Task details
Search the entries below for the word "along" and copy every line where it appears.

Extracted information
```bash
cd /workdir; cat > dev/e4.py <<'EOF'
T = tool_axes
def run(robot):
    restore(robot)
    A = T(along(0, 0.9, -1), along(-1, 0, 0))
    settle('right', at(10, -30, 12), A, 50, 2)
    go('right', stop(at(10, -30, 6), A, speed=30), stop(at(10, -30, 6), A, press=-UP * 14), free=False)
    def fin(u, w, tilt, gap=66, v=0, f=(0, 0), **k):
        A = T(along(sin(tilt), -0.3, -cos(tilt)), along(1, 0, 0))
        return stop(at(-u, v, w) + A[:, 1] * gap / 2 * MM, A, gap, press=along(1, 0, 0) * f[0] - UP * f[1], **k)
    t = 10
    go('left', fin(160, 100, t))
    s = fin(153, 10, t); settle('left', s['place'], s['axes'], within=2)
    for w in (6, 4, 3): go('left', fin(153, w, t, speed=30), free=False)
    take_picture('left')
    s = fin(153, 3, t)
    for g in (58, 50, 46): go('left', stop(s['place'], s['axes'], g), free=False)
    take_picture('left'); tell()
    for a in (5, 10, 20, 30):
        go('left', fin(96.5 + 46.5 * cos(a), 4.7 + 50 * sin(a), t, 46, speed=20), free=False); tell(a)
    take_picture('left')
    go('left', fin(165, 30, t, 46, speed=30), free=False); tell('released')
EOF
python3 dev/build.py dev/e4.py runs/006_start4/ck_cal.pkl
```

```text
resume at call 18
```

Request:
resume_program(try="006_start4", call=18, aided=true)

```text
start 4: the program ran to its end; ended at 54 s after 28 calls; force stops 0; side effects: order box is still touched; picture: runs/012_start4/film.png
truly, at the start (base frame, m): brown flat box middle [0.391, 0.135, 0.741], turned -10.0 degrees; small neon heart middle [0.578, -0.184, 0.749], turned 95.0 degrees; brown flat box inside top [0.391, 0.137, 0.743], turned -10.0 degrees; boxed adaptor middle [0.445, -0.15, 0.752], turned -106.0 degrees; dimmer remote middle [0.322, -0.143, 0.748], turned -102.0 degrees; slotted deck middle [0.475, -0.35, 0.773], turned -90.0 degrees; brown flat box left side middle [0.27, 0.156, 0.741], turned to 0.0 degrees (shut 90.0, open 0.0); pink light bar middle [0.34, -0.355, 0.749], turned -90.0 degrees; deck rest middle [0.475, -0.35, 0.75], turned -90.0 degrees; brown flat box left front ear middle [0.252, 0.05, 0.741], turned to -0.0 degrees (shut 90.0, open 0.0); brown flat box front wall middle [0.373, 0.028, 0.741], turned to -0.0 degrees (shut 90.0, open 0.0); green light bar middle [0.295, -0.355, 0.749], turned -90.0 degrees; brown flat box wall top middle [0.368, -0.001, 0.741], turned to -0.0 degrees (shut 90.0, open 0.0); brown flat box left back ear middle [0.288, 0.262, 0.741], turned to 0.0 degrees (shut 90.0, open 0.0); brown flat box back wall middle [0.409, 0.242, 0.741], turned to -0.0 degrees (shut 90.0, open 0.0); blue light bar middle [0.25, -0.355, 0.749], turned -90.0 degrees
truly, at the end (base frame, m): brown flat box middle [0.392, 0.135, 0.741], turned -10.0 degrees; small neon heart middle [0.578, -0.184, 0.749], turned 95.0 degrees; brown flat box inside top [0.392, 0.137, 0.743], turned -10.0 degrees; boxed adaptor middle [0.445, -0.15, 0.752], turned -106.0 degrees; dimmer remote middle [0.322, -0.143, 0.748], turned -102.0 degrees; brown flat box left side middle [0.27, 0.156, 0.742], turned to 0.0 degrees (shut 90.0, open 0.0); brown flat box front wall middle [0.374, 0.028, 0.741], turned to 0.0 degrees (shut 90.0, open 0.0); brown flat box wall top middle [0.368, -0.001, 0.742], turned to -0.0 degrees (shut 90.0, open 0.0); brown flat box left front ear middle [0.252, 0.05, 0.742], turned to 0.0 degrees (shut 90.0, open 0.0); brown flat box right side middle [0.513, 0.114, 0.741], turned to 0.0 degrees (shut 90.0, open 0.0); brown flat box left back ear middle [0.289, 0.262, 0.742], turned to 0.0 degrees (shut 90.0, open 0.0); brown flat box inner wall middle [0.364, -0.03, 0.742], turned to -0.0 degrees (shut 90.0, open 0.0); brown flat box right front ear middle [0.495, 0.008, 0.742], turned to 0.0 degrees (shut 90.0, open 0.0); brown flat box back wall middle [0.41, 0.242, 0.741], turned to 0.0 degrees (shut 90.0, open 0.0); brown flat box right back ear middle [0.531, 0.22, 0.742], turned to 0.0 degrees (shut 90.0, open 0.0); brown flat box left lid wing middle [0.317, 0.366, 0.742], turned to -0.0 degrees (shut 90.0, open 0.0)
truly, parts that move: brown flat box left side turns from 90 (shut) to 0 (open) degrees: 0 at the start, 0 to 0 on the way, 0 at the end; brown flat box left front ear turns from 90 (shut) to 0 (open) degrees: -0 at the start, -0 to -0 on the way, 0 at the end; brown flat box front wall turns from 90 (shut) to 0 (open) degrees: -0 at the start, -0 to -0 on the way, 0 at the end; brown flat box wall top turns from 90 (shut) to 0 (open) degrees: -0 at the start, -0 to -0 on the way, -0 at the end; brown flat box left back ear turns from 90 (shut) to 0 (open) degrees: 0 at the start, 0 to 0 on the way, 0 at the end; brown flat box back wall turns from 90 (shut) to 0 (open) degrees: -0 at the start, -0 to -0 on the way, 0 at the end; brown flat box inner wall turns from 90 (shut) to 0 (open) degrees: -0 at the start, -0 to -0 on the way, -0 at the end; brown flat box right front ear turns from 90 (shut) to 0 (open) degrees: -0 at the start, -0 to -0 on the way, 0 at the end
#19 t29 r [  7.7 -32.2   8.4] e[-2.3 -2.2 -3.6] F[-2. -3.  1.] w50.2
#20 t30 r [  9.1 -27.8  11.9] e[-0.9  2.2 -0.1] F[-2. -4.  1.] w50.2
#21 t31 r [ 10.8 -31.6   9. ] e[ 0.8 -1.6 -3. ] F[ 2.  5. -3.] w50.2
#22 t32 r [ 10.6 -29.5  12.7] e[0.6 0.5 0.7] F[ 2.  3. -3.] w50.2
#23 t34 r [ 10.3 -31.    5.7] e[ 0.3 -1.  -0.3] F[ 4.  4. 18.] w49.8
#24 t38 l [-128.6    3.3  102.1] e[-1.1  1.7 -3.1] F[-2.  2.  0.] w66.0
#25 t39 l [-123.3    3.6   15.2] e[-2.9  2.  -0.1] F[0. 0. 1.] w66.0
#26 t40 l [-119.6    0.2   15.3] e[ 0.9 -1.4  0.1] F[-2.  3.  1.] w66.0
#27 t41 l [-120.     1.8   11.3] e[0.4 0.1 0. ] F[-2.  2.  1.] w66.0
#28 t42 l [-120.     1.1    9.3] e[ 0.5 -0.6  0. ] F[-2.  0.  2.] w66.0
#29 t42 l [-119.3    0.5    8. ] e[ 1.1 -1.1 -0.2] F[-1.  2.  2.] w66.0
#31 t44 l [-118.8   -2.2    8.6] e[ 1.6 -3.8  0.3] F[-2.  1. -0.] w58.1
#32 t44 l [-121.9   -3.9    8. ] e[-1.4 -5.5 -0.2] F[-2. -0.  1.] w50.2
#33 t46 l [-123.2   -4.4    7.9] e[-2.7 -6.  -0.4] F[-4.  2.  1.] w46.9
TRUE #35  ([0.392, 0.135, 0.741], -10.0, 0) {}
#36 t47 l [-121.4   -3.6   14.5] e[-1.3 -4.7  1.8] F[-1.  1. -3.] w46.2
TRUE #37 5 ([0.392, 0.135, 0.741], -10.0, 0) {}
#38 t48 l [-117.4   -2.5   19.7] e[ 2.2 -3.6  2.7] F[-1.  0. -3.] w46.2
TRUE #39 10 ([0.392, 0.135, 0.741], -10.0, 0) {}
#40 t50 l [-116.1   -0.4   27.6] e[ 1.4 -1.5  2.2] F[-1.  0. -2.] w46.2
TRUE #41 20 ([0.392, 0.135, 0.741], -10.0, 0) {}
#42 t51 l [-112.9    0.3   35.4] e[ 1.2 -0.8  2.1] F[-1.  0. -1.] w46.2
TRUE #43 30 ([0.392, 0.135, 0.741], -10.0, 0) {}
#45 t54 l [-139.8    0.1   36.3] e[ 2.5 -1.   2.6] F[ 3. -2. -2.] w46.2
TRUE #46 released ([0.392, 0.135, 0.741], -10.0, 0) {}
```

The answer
    A = T(along(0, 0.9, -1), along(-1, 0, 0))
        A = T(along(sin(tilt), -0.3, -cos(tilt)), along(1, 0, 0))
        return stop(at(-u, v, w) + A[:, 1] * gap / 2 * MM, A, gap, press=along(1, 0, 0) * f[0] - UP * f[1], **k)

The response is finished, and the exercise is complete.